SAN FRANCISCO – The 1st District Court of Appeal in California has granted AT&T's petition for a writ of review and remanded the matter for further proceedings in a matter regarding compensation awards.
In a March 29 ruling, Judge Jon Streeter, John Ruvolo and Ethan Schulman granted AT&T’s petition for review of remand decisions regarding New Cingular Wireless PCS LLC v. Public Utilities Com. and the California Public Utilities Commission (CPUC). The decision states that previously, the court had vacated awards in a ruling that CPUC later awarded in two decisions to The Utility Reform Network (TURN) and the Center for Accessible Technology (CforAT).
Referring back to the 2016 ruling, authoring judge Streeter began the panel discussion writing that “the remand decisions fail to bridge this gap in the record, choosing instead to patch it over with a new rationale that suffers from the same flaw we identified before.”
“The CPUC has now taken the view that, so long as positions advocated by TURN and CforAT ‘would have’ materially influenced a decision on the merits in docket. No. I11- 4 06-009—had there been one—an award of 100 percent of the claimed fees and costs is reasonable,” Streeter added.
The judge refers back to the Article 5, amended in 1992, to further define the panel’s reasoning.
“The Legislature blessed the concept of using a CPUC determination of substantiality as the threshold trigger for intervenor compensation eligibility, but confined the discretion it conferred by tethering the amounts awardable to objectively successful advocacy,” Streeter wrote.
However, the judge noted the panel’s apprehension with Legislature’s statutory language.
“If, as a policy matter, the ‘order or decision’ limitation hinders the CPUC’s ability to promote the overall goal of incentivizing intervenor participation in CPUC proceedings in an optimal way, that issue is for the Legislature to address,” Streeter wrote.

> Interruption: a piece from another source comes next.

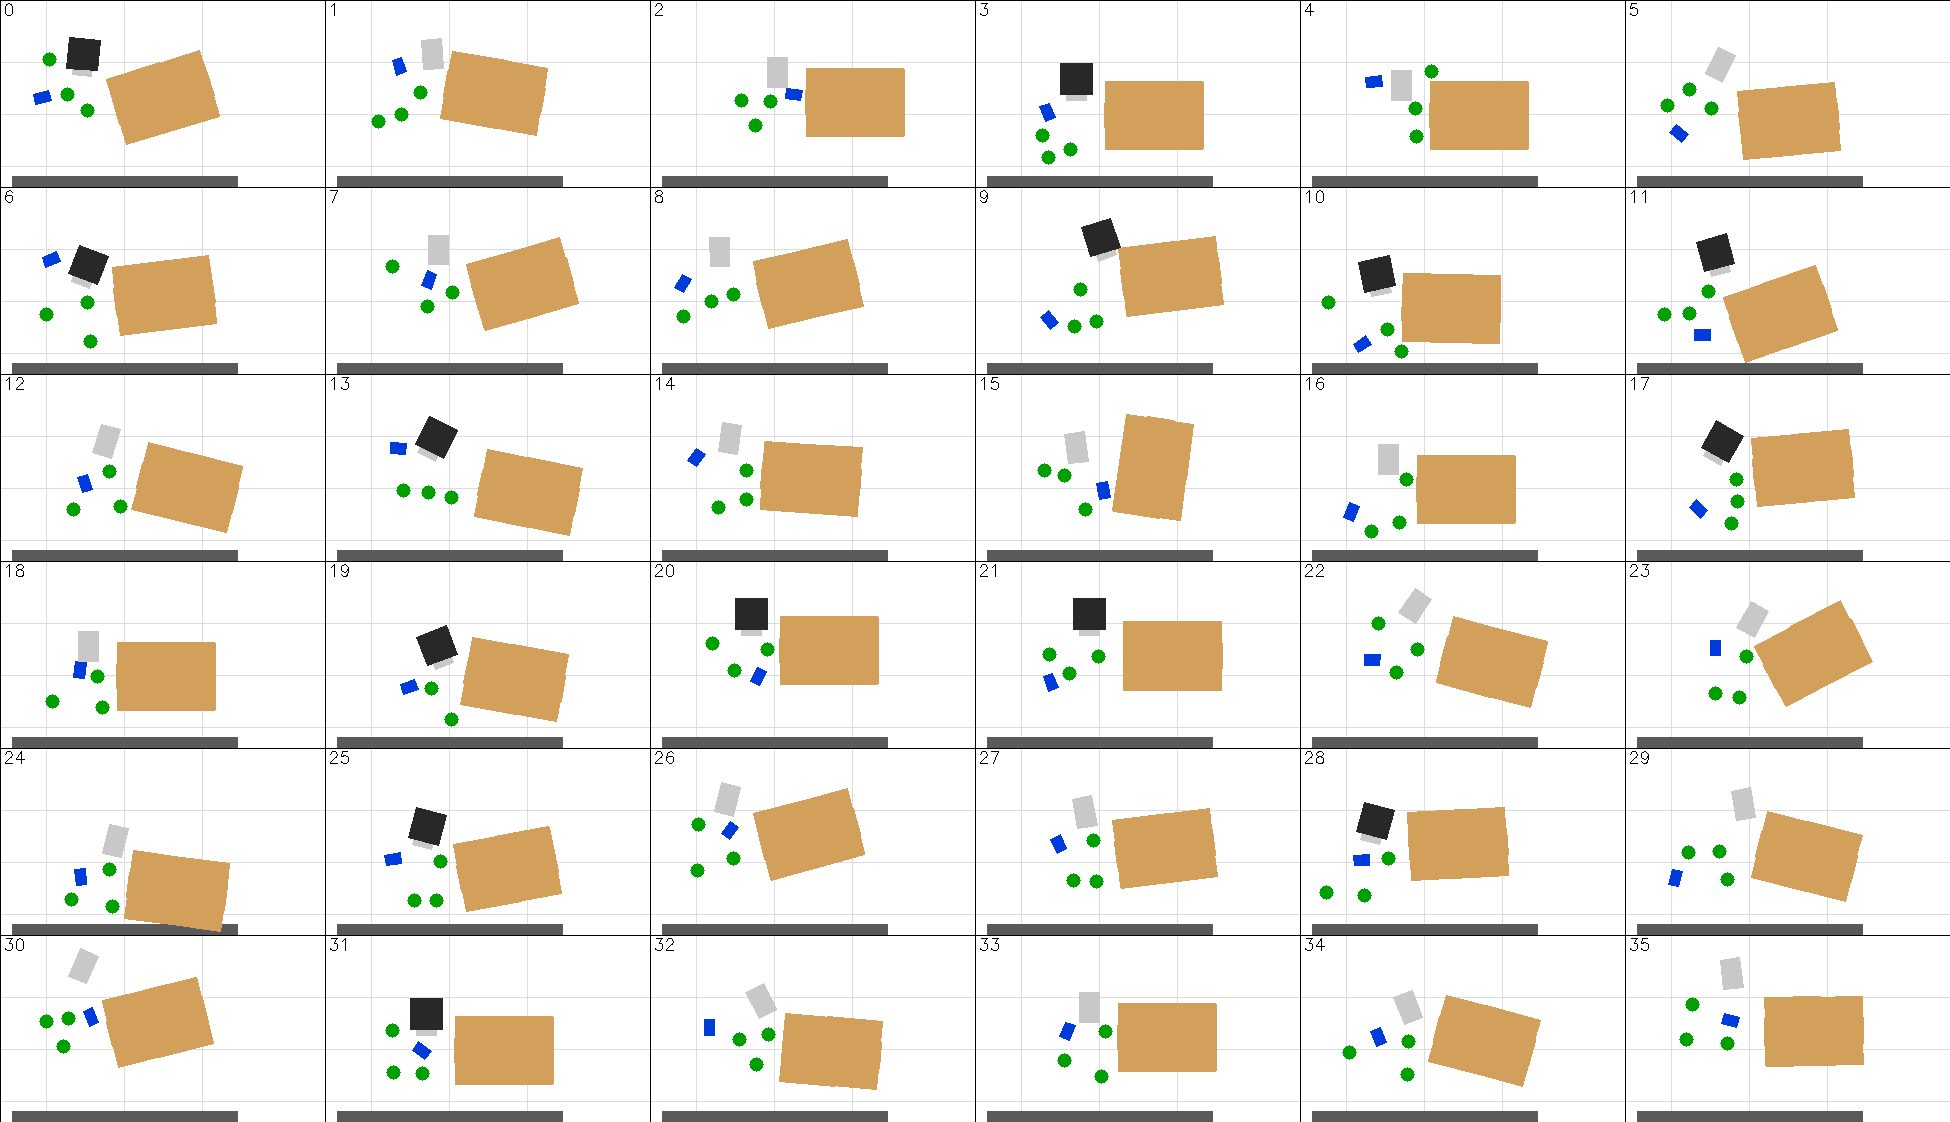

Furthermore, Streeter wrote “if it is not feasible to trace time and costs billed by TURN and CforAT with precision to an ‘order or decision,’ the CPUC must make an effort to discount the claimed amount for that lack of precision—allocating the claimed time and cost in reasonable proportion to the amounts these intervenors claimed for the proceedings as a whole—rather than simply accept 100 percent of what is claimed on the ground all of work done by TURN and CforAT, in gross, hypothetically ‘would have’ influenced a decision on the merits that was never made.”
Streeter concluded ruling that AT&T’s appeal for review is granted while the remand decisions are vacated until additional “proceedings consistent with New Cingular and with this opinion,” can be reached.